On February 16, 1978, Kerry received an "Honorable Discharge from the U.S. Naval Reserve," pursuant to former Section 1162 of Title 10 of the U.S. Code and "in accordance with the approved recommendations of a board of officers convened under the authority of [former] Section 1163 of Title 10 of the U.S. Code to examine the official records of officers of the Naval Reserve on inactive duty and determine whether they should be retained on the rolls of the Reserve Component or separated from the naval service pursuant to the Secretarial instructions promulgated in [former] BUPERSMAN 3830300".

With respect to Kerry's discharge from the Naval Reserve, Rowan Scarborough of the Washington Times wrote:

"A second charge is that Mr. Kerry did not successfully fulfill his time in the Reserves, so a special board had to be convened to determine what type of discharge he should receive.

Navy documents show that in 1978, he received an "honorable discharge certificate" after a board of officers convened and reviewed his record.

Navy officials say today that the board was standard operating procedure at that time for all reservists and does not indicate Mr. Kerry did anything wrong.

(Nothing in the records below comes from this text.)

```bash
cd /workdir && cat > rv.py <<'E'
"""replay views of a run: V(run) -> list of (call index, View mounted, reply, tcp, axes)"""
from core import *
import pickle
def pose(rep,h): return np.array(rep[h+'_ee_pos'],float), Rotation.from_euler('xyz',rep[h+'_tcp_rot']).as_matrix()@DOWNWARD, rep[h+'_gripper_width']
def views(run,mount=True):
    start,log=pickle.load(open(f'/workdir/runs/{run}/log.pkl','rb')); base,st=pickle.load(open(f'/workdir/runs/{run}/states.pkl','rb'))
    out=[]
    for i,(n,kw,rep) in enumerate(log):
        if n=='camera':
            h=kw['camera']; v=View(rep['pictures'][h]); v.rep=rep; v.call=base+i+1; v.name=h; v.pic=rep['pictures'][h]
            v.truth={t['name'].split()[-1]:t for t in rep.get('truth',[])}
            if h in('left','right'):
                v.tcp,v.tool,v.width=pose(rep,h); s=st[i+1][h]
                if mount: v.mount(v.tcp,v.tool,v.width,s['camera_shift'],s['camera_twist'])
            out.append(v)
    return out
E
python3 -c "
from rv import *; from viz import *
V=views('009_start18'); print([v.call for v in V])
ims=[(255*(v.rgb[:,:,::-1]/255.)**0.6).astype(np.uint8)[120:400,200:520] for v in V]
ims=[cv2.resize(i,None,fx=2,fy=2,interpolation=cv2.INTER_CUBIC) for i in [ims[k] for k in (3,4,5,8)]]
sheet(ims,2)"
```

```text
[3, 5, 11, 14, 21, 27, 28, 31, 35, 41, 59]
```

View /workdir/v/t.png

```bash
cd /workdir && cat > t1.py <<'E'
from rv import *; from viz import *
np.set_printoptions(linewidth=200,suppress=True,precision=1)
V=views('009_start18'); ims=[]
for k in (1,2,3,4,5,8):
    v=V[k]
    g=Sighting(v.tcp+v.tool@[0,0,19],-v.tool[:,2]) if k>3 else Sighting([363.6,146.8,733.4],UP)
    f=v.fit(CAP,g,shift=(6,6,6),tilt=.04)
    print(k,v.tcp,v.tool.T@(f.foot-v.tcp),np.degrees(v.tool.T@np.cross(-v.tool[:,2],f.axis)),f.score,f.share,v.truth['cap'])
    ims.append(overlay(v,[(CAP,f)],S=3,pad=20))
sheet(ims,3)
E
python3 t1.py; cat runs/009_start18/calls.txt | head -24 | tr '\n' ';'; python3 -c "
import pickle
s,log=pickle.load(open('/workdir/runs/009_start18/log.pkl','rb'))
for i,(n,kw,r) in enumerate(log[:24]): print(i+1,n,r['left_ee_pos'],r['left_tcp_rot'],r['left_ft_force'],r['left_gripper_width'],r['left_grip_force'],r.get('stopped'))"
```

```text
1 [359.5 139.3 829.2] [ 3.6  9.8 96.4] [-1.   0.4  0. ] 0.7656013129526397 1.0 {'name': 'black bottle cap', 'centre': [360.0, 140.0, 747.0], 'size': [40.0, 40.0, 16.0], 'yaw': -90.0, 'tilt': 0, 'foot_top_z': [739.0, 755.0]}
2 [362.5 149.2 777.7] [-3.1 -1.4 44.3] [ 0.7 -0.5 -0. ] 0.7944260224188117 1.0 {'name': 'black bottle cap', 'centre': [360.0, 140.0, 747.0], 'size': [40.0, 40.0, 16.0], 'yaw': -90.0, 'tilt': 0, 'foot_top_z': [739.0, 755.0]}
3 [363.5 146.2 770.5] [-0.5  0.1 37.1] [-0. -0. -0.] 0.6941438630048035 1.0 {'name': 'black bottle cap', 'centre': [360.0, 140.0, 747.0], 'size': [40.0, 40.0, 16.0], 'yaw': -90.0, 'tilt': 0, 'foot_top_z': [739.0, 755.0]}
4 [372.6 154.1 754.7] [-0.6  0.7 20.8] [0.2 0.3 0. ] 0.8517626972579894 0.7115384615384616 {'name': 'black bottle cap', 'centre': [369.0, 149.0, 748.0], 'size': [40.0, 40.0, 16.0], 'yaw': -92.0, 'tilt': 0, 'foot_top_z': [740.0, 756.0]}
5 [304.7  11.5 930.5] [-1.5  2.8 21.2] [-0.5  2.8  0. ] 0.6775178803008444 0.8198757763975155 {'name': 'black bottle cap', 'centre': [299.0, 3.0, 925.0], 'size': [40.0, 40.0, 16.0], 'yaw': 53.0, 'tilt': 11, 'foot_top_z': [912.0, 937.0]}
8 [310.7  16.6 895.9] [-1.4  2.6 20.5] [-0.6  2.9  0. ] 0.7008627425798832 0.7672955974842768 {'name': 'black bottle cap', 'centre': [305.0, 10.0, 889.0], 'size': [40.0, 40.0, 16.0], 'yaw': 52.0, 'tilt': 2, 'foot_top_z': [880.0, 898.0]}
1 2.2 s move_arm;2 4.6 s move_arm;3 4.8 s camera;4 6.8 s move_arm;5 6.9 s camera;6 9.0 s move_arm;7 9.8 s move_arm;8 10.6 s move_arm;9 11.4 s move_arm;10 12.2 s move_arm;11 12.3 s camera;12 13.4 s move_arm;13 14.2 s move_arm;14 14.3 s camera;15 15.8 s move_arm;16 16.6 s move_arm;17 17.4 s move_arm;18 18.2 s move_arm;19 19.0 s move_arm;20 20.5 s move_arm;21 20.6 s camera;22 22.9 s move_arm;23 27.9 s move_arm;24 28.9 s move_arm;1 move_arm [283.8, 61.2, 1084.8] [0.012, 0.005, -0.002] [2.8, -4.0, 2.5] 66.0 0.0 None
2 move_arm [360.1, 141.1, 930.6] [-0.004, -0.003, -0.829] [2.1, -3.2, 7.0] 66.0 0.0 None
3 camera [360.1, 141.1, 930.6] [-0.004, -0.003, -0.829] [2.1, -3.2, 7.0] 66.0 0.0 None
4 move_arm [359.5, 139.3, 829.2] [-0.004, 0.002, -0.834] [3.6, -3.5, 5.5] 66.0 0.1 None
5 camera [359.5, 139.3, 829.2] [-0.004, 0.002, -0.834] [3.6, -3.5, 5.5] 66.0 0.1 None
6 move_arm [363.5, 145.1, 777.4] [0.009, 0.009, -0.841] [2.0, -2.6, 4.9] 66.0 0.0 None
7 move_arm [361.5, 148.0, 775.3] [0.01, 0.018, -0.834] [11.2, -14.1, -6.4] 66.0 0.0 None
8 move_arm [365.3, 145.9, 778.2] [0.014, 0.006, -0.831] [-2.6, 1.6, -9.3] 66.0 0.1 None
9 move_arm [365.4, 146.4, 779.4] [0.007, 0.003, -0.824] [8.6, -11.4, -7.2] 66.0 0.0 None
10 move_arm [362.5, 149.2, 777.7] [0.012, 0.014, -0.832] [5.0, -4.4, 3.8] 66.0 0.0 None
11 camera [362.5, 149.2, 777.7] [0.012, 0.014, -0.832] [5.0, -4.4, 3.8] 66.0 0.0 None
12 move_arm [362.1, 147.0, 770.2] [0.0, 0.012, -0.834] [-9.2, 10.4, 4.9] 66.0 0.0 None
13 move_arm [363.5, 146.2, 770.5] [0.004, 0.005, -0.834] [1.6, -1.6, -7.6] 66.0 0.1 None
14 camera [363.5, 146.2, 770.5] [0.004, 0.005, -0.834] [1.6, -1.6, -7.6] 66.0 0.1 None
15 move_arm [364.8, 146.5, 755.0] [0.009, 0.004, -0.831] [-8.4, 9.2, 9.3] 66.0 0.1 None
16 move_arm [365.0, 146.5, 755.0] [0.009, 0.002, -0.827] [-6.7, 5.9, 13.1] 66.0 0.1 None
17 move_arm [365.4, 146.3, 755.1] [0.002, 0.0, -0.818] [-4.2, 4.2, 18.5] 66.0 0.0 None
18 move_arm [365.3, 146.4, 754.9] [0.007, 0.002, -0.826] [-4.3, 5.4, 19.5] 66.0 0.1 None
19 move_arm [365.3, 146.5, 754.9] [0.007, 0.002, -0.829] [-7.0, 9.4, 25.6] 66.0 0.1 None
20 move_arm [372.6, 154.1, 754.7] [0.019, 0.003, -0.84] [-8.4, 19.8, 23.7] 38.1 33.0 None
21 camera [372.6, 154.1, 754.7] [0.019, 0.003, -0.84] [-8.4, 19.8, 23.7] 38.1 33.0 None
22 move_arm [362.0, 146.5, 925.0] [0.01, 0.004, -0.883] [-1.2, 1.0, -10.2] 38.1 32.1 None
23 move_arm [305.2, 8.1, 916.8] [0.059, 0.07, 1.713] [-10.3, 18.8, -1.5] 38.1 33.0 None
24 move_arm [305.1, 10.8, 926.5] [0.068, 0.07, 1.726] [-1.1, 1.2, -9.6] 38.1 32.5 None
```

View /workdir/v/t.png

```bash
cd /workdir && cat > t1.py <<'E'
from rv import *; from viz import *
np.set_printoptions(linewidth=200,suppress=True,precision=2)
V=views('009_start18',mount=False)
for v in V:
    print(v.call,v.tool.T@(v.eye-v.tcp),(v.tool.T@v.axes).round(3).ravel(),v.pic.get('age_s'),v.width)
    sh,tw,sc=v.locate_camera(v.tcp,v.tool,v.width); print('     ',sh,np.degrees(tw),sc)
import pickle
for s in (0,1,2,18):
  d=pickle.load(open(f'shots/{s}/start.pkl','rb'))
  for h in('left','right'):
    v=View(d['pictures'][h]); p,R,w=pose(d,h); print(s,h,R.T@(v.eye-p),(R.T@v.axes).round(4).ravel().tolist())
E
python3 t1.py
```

After service just short of four years on active duty, Mr. Kerry transferred to the Ready Reserve and then in 1972 to the standby Reserve.

He was not required to attend drills under those two designations, says a Navy official who asked not to be named.The controversy remains active however, because Kerry's discharge was issued years after Kerry's reserve obligation ended, and occurred during the time of President Jimmy Carter's blanket amnesty and discharge upgrade program for Vietnam-era veterans who were discharged under less-than-honorable conditions for misconduct. Additionally, the discharge was processed by a Naval Board of Review, a procedure only utilized to upgrade less-than-honorable discharges, so the fact that Kerry's discharge went through such a process shows that it was a proverbial "fresh coat of paint," over a bad discharge, according to veterans. Detractors contend that Kerry's ties to his fellow liberal political ally, then-President Carter, was behind the upgraded discharge. Carter was very sympathetic to the anti-war movement and had pardoned US deserters and draft-dodgers. Thus, he was suspected to have ordered an upgrading of the discharge. Otherwise, Kerry would have remained on record as a non-honorably discharged veteran. "

==Criticism of military service and awards==

Critics have questioned several aspects of Kerry's military service. As the presidential campaign of 2004 developed, around 200 Vietnam-era veterans formed the group Swift Boat Veterans for Truth (SBVT) and held press conferences, ran ads (financed in part by a major Republican party donor in Texas) and endorsed a book, Unfit for Command, questioning Kerry's service record and military awards. Several SBVT members were in the same unit as Kerry. SBVT member Stephen Gardner served on the same boat. Other SBVT members included two of Kerry's former commanding officers, Grant Hibbard and George Elliott. Hibbard and Elliott have alleged, respectively, that Kerry's first Purple Heart and Silver Star were undeserved. In addition, members of SBVT have questioned his other medals and his truthfulness in testimony about the war. Defenders of John Kerry's war record, who include nine of the ten living crewmen who served under him, have charged that organizers of SBVT had close ties to the Bush presidential campaign and that the accusations were false and politically motivated.